Nuestro protagonista no se lo pensó dos veces a lahora de decidir qué hacer con sus días de vacaciones. Txema Larrinaga es trabajador del Ayuntamiento de Hondarribia y quería ir a Kenia con la excusa de ver un rally y para traer material gráfico y supervisar la construcción de un dispensario en Limuru, un pueblo de la región de Rekwa. Con esta acción, dirigida por la Fundación Buruntza de Irun y financiada por el Ayuntamiento de Hondarribia con 6.400 euros, se quiere crear un pequeño ambulatorio que pueda contar con un médico, dos enfermeras y dos auxiliares que cubra las necesidades sanitarias básicas de la población.
Con la construcción del edificio en sí, el proyecto ya ha culminado su primera fase y, antes de traer el equipamiento médico, hay que realizar pequeños remates en el tejado, puertas y ventanas así como realizar la instalación eléctrica. Txema Larrinaga trabaja en la iluminación pública de Hondarribia, por lo que se desplazó hasta el país africano para asesorar a los misioneros claretianos, religiosos encargados del proyecto, en temas de electricidad.
El 'fin del mundo'
Txema pasó veintiún días del mes de mayo en Kenia y para llegar hasta Nairobi, la capital de país, tuvo que coger tres aviones. El rally finalmente se suspendió porque se trataba de la época de lluvias y es que como comenta el hondarribitarra «si lo llego a saber igual ni voy porque era como si alguien hubiera abierto el grifo, no paraba de caer agua durante la mañana, la tarde y la noche». Esto hizo que las carreteras se embarraran y que el grupo de misioneros con el que se movía en coche tardara tres horas en recorrer treinta kilómetros.

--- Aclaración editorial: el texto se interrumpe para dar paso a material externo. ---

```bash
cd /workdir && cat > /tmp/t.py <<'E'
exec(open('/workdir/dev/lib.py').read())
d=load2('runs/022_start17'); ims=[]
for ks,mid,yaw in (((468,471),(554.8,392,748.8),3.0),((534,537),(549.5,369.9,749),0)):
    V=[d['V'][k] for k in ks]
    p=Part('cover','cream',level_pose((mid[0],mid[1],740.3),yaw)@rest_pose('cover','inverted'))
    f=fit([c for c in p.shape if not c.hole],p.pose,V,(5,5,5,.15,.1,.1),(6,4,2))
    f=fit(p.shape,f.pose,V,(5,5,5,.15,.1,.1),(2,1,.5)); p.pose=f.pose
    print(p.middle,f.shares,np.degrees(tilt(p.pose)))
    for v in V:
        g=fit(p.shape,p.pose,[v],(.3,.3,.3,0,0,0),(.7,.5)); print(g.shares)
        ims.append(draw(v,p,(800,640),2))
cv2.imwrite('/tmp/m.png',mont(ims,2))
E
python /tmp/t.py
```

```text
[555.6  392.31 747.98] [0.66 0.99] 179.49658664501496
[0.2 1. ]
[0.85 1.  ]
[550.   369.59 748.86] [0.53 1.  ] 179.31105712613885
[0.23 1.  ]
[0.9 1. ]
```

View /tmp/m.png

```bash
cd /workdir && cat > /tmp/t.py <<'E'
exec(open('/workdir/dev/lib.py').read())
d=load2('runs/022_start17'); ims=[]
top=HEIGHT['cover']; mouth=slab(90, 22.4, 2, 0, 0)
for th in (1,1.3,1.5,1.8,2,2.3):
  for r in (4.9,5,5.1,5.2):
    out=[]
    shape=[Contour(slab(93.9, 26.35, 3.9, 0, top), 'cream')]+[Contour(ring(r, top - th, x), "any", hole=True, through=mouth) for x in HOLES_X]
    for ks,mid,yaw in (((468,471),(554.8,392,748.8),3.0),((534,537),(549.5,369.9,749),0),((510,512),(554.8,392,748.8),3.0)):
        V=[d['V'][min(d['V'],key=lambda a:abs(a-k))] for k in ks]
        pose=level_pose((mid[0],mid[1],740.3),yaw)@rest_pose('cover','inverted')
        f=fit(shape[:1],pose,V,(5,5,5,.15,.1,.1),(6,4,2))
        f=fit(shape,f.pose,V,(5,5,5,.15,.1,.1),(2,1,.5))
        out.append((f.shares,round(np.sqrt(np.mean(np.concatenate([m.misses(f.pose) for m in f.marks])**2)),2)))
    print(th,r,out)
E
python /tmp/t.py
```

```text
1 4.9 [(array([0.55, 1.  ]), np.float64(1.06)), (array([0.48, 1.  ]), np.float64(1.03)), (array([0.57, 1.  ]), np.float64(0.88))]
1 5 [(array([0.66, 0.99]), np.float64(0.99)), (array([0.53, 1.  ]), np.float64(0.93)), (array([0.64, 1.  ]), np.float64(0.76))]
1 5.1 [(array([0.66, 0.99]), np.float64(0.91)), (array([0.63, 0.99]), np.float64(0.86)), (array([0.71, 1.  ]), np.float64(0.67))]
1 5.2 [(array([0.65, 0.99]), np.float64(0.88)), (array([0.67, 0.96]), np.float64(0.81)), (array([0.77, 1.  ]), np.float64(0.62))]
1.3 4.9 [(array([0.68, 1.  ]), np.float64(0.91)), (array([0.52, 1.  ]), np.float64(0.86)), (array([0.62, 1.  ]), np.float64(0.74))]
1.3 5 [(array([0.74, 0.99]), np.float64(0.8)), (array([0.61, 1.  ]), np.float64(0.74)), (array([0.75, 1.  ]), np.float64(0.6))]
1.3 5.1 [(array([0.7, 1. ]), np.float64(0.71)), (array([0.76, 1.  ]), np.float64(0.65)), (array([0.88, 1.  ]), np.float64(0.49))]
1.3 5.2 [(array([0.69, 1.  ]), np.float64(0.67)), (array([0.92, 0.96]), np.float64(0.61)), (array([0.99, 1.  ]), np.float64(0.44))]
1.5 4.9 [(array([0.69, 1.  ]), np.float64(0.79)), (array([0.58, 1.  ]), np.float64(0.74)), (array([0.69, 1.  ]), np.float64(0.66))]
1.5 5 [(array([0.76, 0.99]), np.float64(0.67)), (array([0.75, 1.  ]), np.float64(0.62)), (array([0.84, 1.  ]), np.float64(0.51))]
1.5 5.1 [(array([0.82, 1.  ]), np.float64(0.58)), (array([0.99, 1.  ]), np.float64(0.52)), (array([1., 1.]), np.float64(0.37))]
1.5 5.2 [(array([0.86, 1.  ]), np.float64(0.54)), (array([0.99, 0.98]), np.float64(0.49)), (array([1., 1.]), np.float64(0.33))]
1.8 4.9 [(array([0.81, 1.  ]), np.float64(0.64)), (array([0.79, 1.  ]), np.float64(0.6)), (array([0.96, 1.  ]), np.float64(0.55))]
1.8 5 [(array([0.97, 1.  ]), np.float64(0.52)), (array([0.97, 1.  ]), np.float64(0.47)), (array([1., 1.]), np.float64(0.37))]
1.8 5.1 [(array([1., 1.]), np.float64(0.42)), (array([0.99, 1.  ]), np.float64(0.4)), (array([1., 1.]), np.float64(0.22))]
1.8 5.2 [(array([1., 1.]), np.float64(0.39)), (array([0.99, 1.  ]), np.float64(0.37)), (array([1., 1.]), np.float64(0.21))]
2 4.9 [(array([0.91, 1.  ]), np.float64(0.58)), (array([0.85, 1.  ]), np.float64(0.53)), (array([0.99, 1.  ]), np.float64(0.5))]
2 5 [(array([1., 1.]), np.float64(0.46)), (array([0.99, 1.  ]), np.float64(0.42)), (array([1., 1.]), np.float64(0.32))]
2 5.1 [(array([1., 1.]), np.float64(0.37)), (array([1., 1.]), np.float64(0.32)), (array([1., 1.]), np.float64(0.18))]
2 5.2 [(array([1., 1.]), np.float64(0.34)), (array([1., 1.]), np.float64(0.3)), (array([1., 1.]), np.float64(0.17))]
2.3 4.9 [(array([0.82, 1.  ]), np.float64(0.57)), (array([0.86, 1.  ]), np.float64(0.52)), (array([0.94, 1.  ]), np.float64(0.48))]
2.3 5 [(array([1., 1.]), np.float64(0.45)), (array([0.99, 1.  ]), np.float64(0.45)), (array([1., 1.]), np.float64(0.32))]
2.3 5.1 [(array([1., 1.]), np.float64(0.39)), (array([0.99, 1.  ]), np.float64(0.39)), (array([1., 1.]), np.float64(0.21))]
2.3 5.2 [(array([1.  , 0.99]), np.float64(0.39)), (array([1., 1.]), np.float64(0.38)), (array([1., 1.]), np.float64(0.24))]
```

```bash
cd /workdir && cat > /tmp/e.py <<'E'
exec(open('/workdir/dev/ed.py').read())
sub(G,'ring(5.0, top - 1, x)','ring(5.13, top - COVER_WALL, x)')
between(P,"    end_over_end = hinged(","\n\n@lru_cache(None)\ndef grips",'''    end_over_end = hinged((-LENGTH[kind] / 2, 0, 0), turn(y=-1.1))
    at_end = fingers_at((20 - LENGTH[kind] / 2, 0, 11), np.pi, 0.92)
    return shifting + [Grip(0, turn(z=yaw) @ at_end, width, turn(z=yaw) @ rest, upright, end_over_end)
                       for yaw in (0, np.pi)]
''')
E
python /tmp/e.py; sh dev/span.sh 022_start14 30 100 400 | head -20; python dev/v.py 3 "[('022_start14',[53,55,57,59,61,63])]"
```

A Txema le impactó lo que encontró el primer día que llegó al poblado: «Fue como llegar al fin del mundo multiplicado por tres porque allí no hay nada de nada, es desgarrador», comenta. En la zona donde se está construyendo el dispensario no hay apenas núcleos urbanos y las casas, construidas con adobe, barro y bidones, estás dispersas en amplias áreas de montaña.
La situación de las familias y sobre todo de los niños es muy complicada. La keniata es una «sociedad machista» y el hondarribitarra se encontró «con muchos problemas de sida y con pequeños huérfanos de padre y madre».
Experiencia personal
En Kenia se hablan inglés y varios dialectos del swahili por lo que, para comunicarse, Txema tenía que recurrir a sus conocimientos básicos y sobre todo a gestos. Al voluntario le hacía ilusión llevar la bandera de Hondarribia y en cuanto la sacó recuerda que «todos los niños se sorprendieron y preguntaban qué era. Cuando les pude decir que era de mi pueblo, de mi 'city', no dejaban de besarla en agradecimiento».
El pueblo de Limuru está situado a 3.000 metros de altitud y, antes de ir, Txema se vacunó y tomó medicamentos contra todo, desde la fiebre amarilla hasta el tétanos pasando por la meningitis o el paludismo. No obstante, todo eso no le sirvió para evitar la picadura de una araña que se coló a través de la mosquitera que rodeaba su cama. «Fue el primer día y lo pasé muy mal porque tenía unos picores que me quería morir, recuerda». El farmacéutico del pueblo acertó a la primera con el diagnóstico y, gracias a ello, el hondarribitarra comenzó a recuperarse. La semana pasada todavía le quedaba piel muerta en las manos pero para estos días ya está «a pleno rendimiento».
Txema se ha quedado con ganas de más y espera «volver en 2011 para quedarse otro mes» e invita a a que nos concienciemos porque «con poco que hagamos aquí, para ellos es una montaña de ayuda».